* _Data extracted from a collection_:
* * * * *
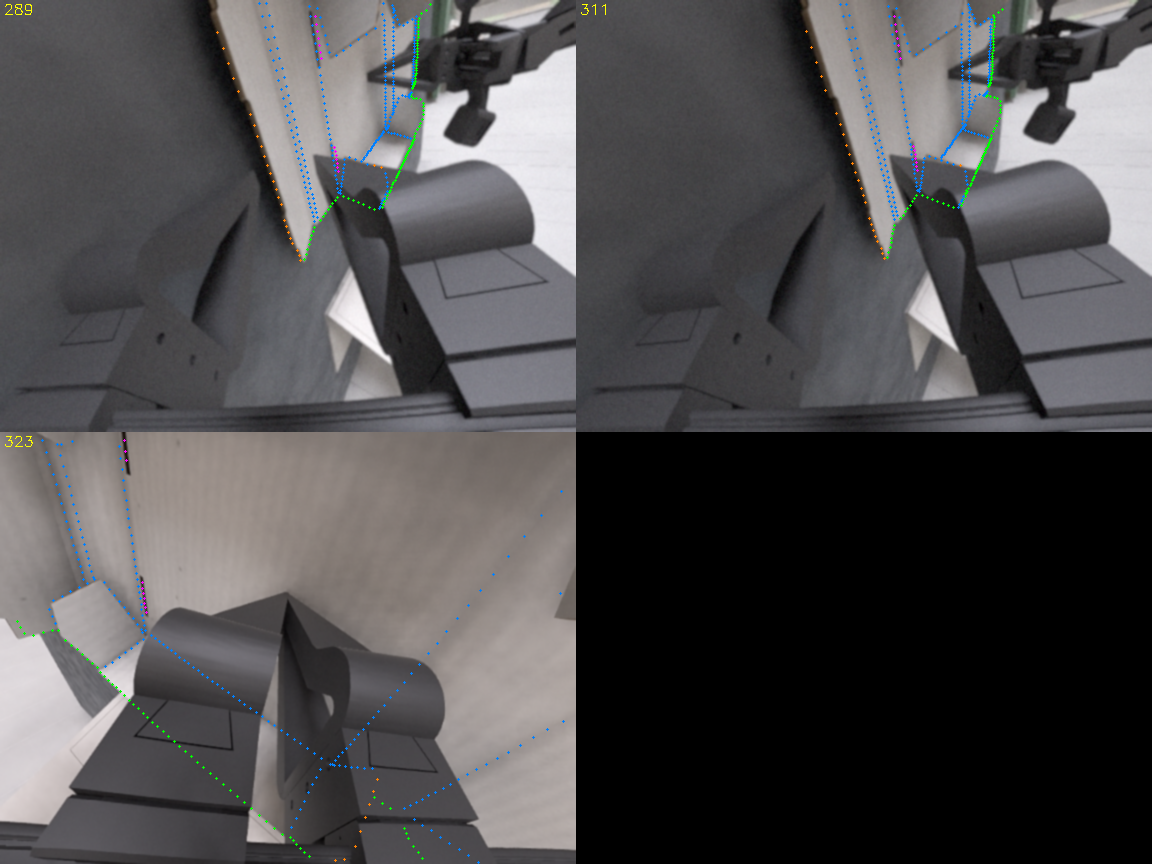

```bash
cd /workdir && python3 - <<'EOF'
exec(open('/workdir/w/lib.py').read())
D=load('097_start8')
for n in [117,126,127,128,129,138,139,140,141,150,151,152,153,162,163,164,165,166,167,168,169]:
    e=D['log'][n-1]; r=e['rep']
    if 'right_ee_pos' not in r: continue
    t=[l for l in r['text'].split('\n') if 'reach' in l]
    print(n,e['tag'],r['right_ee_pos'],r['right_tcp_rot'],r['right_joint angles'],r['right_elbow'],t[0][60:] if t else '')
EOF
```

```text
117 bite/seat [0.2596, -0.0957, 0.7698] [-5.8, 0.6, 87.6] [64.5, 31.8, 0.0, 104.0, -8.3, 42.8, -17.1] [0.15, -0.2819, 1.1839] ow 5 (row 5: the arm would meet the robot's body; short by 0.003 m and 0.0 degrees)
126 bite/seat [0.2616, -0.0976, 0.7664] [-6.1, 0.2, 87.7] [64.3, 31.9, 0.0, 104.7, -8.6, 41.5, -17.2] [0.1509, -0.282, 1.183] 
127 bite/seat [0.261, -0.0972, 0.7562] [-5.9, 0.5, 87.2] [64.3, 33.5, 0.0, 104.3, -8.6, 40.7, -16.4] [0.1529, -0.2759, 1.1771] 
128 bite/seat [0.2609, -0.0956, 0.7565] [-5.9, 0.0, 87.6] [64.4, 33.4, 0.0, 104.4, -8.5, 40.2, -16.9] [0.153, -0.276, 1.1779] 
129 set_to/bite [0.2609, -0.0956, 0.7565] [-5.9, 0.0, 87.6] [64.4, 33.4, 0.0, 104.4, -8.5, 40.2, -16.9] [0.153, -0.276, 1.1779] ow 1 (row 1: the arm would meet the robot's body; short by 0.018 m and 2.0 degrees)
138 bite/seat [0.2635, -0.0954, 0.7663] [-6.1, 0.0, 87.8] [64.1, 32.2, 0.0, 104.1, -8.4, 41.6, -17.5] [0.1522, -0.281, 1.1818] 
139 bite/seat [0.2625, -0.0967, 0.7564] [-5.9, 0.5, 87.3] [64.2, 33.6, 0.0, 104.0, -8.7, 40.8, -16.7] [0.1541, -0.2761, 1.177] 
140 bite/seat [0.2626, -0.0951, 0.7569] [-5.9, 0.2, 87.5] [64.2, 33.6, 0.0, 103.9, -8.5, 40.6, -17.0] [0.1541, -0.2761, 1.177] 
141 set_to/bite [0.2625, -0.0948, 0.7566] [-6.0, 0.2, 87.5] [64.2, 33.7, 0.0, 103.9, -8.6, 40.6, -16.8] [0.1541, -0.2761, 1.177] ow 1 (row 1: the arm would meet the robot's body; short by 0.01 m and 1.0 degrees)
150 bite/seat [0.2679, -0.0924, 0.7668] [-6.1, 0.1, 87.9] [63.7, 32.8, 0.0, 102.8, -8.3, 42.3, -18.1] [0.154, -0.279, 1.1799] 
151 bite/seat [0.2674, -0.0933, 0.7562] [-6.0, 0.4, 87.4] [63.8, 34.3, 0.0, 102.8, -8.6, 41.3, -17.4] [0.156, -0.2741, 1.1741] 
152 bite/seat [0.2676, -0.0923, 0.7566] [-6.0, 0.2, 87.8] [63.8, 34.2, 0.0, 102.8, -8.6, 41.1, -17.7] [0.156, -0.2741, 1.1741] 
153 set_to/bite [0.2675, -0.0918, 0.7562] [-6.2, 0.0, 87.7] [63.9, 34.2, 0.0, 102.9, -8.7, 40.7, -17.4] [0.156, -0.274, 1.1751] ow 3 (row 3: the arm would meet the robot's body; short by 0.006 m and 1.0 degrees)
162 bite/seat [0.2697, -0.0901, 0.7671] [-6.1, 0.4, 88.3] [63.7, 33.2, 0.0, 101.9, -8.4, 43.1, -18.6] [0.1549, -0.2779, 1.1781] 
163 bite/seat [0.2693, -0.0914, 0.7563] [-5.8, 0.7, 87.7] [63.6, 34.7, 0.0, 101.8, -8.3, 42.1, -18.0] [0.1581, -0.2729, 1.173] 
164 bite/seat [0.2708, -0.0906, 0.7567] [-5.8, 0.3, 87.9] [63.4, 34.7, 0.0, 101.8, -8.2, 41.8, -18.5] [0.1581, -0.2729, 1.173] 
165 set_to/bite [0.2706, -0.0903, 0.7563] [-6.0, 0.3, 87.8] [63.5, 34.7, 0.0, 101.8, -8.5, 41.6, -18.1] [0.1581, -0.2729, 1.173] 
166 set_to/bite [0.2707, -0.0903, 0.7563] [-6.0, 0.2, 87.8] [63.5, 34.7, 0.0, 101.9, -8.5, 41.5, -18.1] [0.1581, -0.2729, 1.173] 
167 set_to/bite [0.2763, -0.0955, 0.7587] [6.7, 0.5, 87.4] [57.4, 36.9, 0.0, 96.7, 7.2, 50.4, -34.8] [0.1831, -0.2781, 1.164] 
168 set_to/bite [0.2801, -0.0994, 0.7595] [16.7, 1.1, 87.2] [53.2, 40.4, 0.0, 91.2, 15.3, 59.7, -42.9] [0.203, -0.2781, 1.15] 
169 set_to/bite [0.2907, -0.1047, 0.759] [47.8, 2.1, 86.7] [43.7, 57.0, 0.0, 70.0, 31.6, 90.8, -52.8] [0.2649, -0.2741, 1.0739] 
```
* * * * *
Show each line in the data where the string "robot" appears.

117 bite/seat [0.2596, -0.0957, 0.7698] [-5.8, 0.6, 87.6] [64.5, 31.8, 0.0, 104.0, -8.3, 42.8, -17.1] [0.15, -0.2819, 1.1839] ow 5 (row 5: the arm would meet the robot's body; short by 0.003 m and 0.0 degrees)
129 set_to/bite [0.2609, -0.0956, 0.7565] [-5.9, 0.0, 87.6] [64.4, 33.4, 0.0, 104.4, -8.5, 40.2, -16.9] [0.153, -0.276, 1.1779] ow 1 (row 1: the arm would meet the robot's body; short by 0.018 m and 2.0 degrees)
141 set_to/bite [0.2625, -0.0948, 0.7566] [-6.0, 0.2, 87.5] [64.2, 33.7, 0.0, 103.9, -8.6, 40.6, -16.8] [0.1541, -0.2761, 1.177] ow 1 (row 1: the arm would meet the robot's body; short by 0.01 m and 1.0 degrees)
153 set_to/bite [0.2675, -0.0918, 0.7562] [-6.2, 0.0, 87.7] [63.9, 34.2, 0.0, 102.9, -8.7, 40.7, -17.4] [0.156, -0.274, 1.1751] ow 3 (row 3: the arm would meet the robot's body; short by 0.006 m and 1.0 degrees)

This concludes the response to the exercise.